Love is infinite my ass. It's just that kind of hippy crystal-clutching crap that keeps the progressive movement back.
I get the point Buck is making. When you're working to expunge the record of someone who is trying to turn your life around, it's a little bit shocking to find it's easier to get wife-beating off your record that animal cruelty. You would think there would be more emphasis on violence against humans specifically rather than against animals, and I think he's got a good point.

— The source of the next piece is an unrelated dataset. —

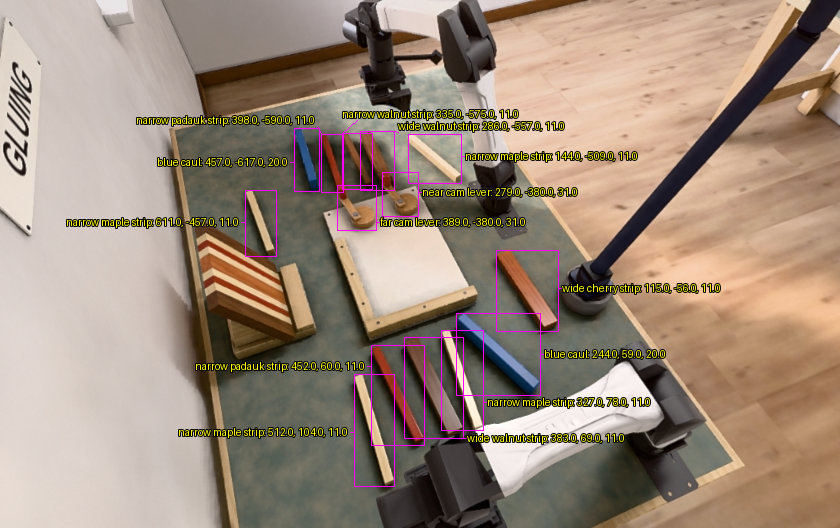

I've mentioned before that I'm really becoming disturbed by the animal rights movement myself. As a biological scientist you see how critical animals are to research and how it would simply be impossible to do biology without them, and then you see the protesters in Oxford terrorizing scientists, threatening their lives, vandalizing their labs, all to prevent animal research being done. I believe that ultimately animal-rights protesters will be a bigger threat than Bush and the Republicans to science once that level of extremism starts occuring in this country.
1:28 PM, August 12, 2006
@bluebutterfly, you're not addressing my point--I know that people feel that love is infinite, but the point here is about resources. Sure, you can care about everything in the world, but when letters are being written to prevent social forgiveness of 10 year old animal crimes, but not for domestic violence or other crimes, isn't there a problem?
7:03 PM, August 12, 2006
Ding!
Give that man a cookie.
8:57 PM, August 12, 2006
It may be that we help animal, but do not help down street man or little girl of Africa, this is sad thing I think to myself. Then some man on top, he say, "You is man with no love," but I think he that is saying this on top, he is very very wrongly in it and you is the right person over him.
10:24 PM, August 12, 2006
Hey Buck. Just wanted to let you know -- I purchased an item yesterday, and the purchase price included a donation to either a Malawi orphanage or a Namibian anti-poaching organization. My pick. I went with the orphanage.
So, just to let you know. The orphans of Malawi thank you. But the giraffes hate your guts.
2:03 PM, August 13, 2006
humanoids will take care of humanoid rights.